Marthe Robin (1902-1981). « La Croix et la Joie »

Une femme gît dans le noir le plus complet d’une humble chambre. Son corps n’est que souffrance ; le visage est blême, les traits crispés ; le corps est recroquevillé, les jambes pliées ramenées sous le torse. Les yeux du visiteur s’habituent à l’obscurité, prennent la pleine intensité du supplice : une femme d’une maigreur cadavérique geint. Quelques gouttes de sang perlent sur son front, injectent ses yeux révulsés, salissent les draps. La vision est insoutenable. La mort guette. Et il en est ainsi tous les vendredis.

Cette femme malgré tout joyeuse et paisible a été un des personnages les plus influents dans la France religieuse du XX ème siècle.

L’enfance ordinaire

Les Robin exploitent une petite ferme à Châteuneuf-de-Galaure dans la Drôme des collines. Le travail est dur, toute la famille s’échine pour arracher à cette terre avare une maigre subsistance. La naissance de ce sixième enfant en 1902, une cinquième fille,  n’y changera rien, vie réglée au rythme des saisons, des bons étés et des mauvais hivers, à la grâce de Dieu.

Mais Dieu ou le destin en a décidé autrement. Marthe n’a qu’un an quand la fièvre typhoïde menace de l’emporter. Sa sœur Clémence en mourra. Toute l’enfance de Marthe sera marquée par des périodes de grande fatigue suivies de périodes de rémission sans que le caractère joyeux de la petite n’en soit affecté.
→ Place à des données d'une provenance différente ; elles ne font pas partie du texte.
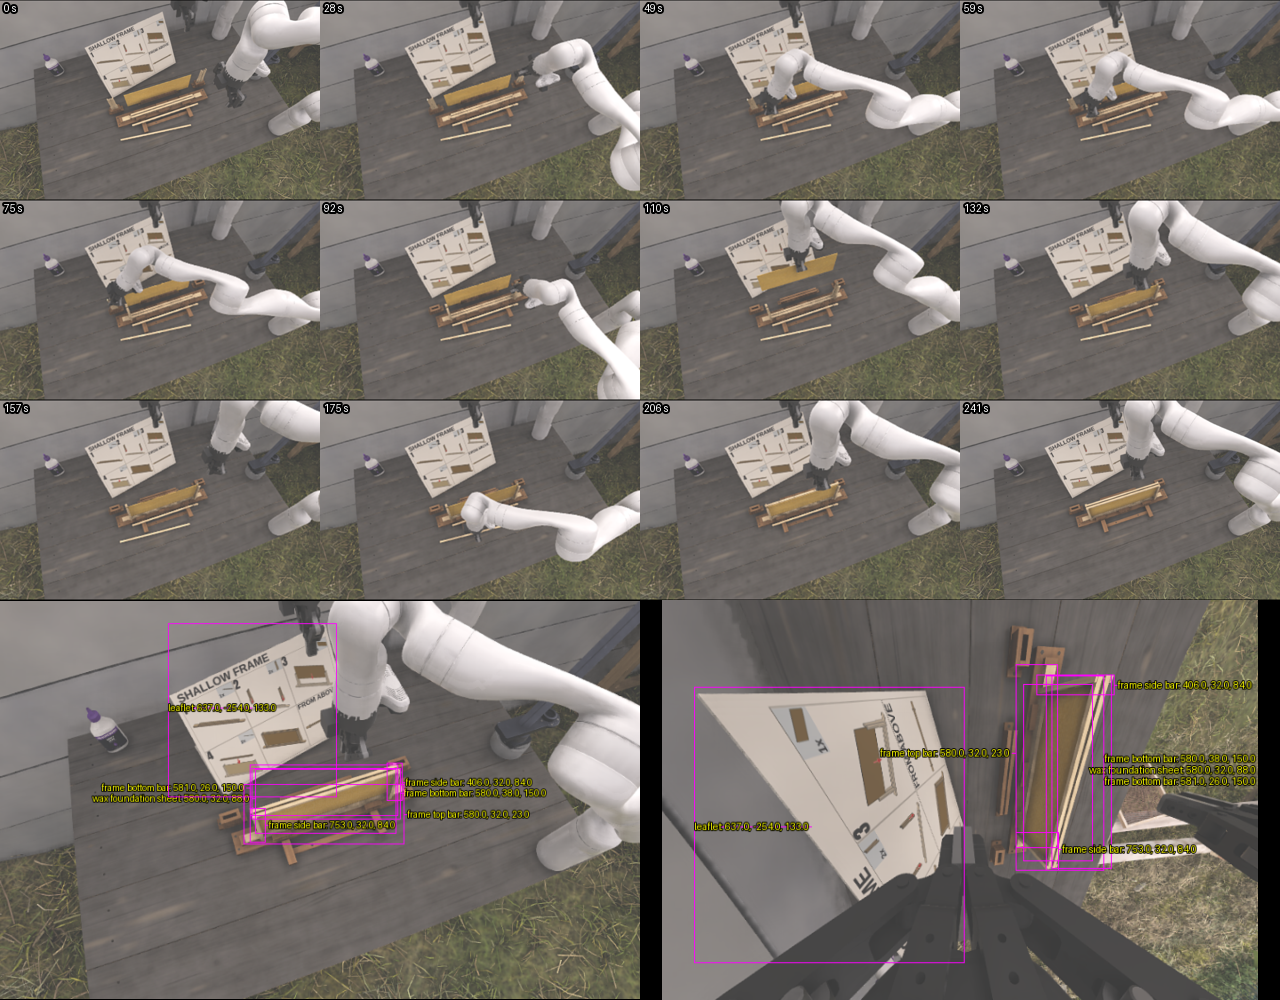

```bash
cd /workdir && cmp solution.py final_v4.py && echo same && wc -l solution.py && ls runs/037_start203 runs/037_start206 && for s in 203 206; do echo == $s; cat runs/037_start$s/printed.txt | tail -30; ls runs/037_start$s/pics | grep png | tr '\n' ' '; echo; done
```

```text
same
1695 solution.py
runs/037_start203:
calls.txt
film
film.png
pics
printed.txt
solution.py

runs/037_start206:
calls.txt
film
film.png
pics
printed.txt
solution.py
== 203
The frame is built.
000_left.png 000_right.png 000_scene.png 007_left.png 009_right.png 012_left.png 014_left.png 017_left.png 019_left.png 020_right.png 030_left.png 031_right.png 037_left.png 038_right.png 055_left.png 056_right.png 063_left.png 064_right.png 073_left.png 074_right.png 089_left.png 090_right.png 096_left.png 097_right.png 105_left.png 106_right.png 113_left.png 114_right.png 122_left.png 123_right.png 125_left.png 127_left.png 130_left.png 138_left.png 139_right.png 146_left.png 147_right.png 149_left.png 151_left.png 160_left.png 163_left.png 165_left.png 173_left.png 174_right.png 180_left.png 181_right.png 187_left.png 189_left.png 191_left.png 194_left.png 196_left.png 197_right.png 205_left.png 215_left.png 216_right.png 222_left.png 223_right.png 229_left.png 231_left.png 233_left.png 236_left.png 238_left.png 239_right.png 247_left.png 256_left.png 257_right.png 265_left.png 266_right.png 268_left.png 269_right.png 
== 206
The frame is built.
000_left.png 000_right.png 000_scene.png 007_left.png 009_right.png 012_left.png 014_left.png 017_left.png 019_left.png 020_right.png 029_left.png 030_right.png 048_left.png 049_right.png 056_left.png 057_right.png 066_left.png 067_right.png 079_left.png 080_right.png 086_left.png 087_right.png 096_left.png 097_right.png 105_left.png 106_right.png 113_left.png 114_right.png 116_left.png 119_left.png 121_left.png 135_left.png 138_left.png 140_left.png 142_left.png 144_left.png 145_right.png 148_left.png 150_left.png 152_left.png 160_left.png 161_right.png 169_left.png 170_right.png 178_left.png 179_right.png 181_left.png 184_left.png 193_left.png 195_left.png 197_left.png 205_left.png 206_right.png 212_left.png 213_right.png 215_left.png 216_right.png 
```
Volontiers espiègle et  serviable, Marthe participe à la vie du village, aide aux travaux domestiques malgré sa fragilité et apporte ses rires d’enfant aux malades du voisinage. Gaieté et prières, car contrairement à ses parents peu versés aux bondieuseries, Marthe témoigne d’une grande piété, rend grâce au Seigneur pour la beauté de la nature, passe de longs moments en méditation : « J’ai toujours aimé le Bon Dieu comme petite fille, j’ai toujours énormément prié dans ma vie… » Ses longues périodes de maladie lui interdisent de passer le Certificat d’études et comme les petites paysannes de son âge dans ce début du XXe siècle elle se rend utile. Sa constitution fragile lui interdisant les gros travaux, elle se consacre aux travaux d’aiguille. Enfance banale, vie simple d’une gamine ordinaire, sauf que son impossibilité à participer aux besognes de la ferme est mal vécue par son père et son frère Henri qui voient en elle une bouche inutile nécessitant beaucoup de soins maternels, autant de temps que sa mère ne passe dans les champs. Le père se lamente : « Qu’est-ce que j’ai fait pour avoir une fille pareille ? »

Adolescence brisée

Le premier décembre 1918, Marthe est obligée de s’aliter. Elle sent ses forces l’abandonner. Ses maux de tête deviennent insupportables jusqu’à l’évanouissement, jusqu’au coma qui va durer quatre jours. Sa famille la croit perdue, les docteurs sont impuissants à établir un diagnostic, évoquent une récidive de la typhoïde, une tumeur cérébrale. Elle n’a que seize ans, sa vie bascule dans une longue lutte contre la douleur. Ses yeux la font terriblement souffrir, elle ne supporte plus le moindre rayon de lumière, ses jambes s’ankylosent, quelques périodes de rémission lui redonnent espoir et elle prie, se réfugiant dans une vie spirituelle intense. Elle souffre terriblement : « Tu me plongerais dans ta lessive bouillante, je ne souffrirais pas davantage », dit-elle alors. On la soulage plutôt mal que bien mal avec de l’aspirine. En juillet 1919 la maladie s’aggrave encore : contractures musculaires, troubles du sommeil, troubles digestifs, troubles de la vue.

Quelques jours après ses vingt ans, une grande lumière inonde la chambre qu’elle partage avec sa sœur Alice.

Alice, effrayée, demande à sa jeune sœur :

« Tu as vu ? »

– Oui j’ai vu la Vierge Marie ».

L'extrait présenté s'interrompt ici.